Because the Sun itself is virtually right in the middle of the galactic plane, located around 27,000 light-years from the galactic center, we’d want to get about 5,000 light-years out of the plane to detect dark matter’s influence, and about ~12,000 light-years away in the plane of the disk (in either direction) to find how dark matter was affecting the system. Since all of these pulsars were located within ~3,000 light-years of our location, we’d expect that they’d show virtually no indication of the influence of dark matter.
That’s, in fact, exactly what Chakrabarti’s team found. Making the first robust, direct measurement of the galactic acceleration without assuming the galaxy is in equilibrium, they found that there are about ~750 planet Earths worth of mass in every cubic light year of space: just 0.23% the mass of the Sun. Since we have other ways of measuring how much normal matter is present, we can conclude that between 85%-100% of the matter influencing galactic acceleration in our neighborhood is normal matter, and that dark matter — as predicted — barely has any effects at all.
This is the first time this powerful technique, of using both the orbital periods and the change in orbital periods of binary pulsars, has been leveraged to measure the galactic acceleration of objects in our own neighborhoods.
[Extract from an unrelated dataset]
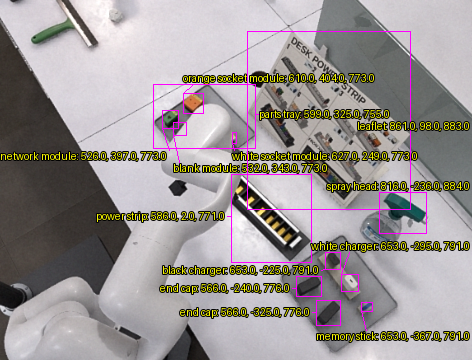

It also marks the first time that, successfully, we’ve measured what the gravitational potential of our own galaxy is without needing to resort to assumptions that may not necessarily be well-founded.
Moreover, and perhaps most excitingly, three big advances should be coming in the near future: longer baselines of time over which these pulsars can be observed, additional binary pulsars that will help reduce the statistical errors in the study, and, with improved instrumentation and techniques, binary pulsars at greater distances. This last one is the most interesting to many, as they’ll either directly reveal our galaxy’s dark matter, or cast significant doubt on our assumptions that a large halo of dark matter actually surrounds our own galaxy. With more and better data on the way, these binary pulsar systems are finally shedding light on the dark matter that’s eluded us for so long.